Le Conseil national a répondu à la consultation lancée par la Commission européenne sur l’avenir des professionnels de santé. Population vieillissante, dépenses de santé croissantes, attentes des patients de plus en plus nombreuses : l’enjeu de cette consultation publique, matérialisée par un « livre vert des personnels de santé » visait à lancer un vaste débat à l’échelle européenne sur les défis communs et actuels du secteur de la santé. Autorité d’enregistrement et de contrôle de tous les chirurgiens-dentistes en France, le Conseil national a donc apporté sa contribution à cette consultation s’agissant de la profession dentaire en France au travers d’un document très complet.
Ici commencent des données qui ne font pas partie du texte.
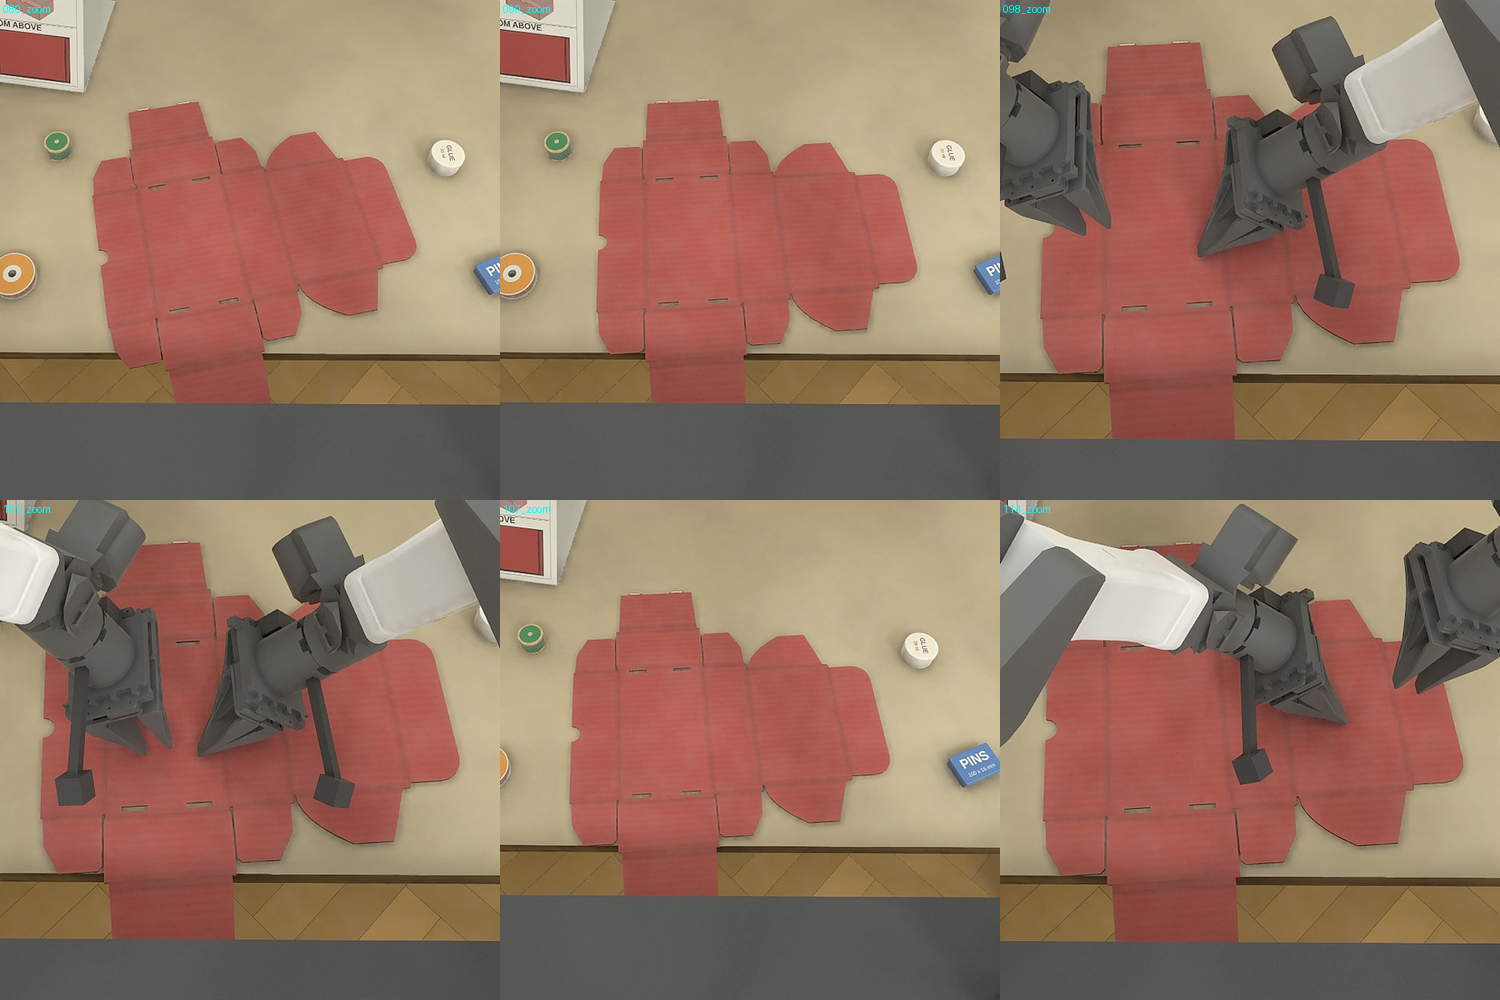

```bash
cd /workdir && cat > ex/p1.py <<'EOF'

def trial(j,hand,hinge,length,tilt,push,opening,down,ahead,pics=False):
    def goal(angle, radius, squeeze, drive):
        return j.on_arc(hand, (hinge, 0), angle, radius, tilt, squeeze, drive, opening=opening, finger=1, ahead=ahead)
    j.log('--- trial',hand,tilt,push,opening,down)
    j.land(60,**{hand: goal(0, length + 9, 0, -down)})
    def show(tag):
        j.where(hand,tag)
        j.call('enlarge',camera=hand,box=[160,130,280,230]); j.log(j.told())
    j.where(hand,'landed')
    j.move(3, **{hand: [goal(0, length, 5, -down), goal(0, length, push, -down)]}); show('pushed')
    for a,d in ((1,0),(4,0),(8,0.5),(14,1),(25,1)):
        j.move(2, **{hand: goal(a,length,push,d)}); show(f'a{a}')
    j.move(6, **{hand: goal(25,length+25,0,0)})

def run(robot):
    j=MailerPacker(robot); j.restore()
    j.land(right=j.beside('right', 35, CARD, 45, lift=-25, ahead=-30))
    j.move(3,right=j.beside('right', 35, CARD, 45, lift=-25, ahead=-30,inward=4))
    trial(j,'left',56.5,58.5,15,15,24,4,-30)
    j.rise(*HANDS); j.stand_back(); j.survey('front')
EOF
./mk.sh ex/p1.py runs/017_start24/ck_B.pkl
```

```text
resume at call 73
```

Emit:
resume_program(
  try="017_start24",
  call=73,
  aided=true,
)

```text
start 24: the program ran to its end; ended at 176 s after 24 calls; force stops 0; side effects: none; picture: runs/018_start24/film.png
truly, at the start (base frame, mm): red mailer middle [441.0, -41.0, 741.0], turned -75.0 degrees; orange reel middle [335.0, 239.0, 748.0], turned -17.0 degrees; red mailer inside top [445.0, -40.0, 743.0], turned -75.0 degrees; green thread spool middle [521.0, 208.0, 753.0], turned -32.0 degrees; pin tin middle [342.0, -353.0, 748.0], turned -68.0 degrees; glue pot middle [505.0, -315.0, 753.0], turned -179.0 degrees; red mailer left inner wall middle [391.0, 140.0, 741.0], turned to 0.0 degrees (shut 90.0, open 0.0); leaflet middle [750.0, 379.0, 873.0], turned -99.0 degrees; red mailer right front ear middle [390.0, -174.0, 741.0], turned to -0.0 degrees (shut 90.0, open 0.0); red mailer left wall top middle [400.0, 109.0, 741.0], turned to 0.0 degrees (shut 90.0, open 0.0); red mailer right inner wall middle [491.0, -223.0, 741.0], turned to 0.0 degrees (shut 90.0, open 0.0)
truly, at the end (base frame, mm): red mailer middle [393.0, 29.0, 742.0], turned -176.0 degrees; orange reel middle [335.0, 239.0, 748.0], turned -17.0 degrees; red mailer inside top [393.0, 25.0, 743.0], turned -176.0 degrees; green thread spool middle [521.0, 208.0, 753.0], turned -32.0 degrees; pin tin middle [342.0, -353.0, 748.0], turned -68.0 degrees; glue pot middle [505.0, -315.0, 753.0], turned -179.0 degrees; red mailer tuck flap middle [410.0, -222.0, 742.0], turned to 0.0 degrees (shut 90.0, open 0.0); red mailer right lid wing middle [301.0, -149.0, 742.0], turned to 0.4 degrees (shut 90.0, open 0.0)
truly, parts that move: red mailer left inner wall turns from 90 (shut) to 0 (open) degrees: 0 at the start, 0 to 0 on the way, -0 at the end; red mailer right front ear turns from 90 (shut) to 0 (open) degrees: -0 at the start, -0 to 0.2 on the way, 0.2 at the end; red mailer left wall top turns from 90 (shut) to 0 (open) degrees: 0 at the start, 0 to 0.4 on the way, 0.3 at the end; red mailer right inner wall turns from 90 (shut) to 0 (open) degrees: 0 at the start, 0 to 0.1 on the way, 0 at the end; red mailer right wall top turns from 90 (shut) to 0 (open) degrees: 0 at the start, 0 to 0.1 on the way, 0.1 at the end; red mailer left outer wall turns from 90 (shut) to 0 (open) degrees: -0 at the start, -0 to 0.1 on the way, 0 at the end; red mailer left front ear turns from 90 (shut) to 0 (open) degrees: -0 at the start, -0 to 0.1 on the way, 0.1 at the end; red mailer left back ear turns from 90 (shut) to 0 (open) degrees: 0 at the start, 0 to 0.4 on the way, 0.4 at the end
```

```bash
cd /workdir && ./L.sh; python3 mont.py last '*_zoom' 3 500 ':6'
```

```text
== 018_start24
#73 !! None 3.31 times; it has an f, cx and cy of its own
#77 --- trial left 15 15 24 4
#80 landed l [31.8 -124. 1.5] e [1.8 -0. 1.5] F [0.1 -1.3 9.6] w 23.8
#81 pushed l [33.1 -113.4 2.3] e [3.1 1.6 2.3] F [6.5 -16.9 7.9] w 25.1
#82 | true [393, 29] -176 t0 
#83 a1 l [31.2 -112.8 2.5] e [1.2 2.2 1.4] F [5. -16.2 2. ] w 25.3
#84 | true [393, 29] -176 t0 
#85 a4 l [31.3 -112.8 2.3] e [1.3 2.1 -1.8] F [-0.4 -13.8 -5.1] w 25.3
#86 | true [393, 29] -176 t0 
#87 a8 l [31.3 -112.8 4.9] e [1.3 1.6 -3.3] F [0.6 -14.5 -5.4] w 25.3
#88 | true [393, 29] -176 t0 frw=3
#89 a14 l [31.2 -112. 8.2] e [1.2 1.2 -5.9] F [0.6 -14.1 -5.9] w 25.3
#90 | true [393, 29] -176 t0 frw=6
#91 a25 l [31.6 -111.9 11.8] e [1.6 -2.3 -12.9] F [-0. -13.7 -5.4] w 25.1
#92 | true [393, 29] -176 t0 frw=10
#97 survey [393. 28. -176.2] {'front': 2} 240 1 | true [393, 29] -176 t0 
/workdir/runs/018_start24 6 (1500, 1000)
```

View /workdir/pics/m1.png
L’Ordre a réagi aux propositions de la Commission européenne à chacun des grands thèmes abordés dans ce livre vert, à savoir : la démographie des professionnels de santé, la capacité sanitaire, la formation, la gestion de la mobilité  professionnelle au niveau européen, la migration à l’échelle mondiale, la mise en place de données à l’appui de la prise de décisions, la répercussion des nouvelles technologies, le rôle des professionnels de santé en tant que chefs d’entreprise et enfin les politiques de cohésion.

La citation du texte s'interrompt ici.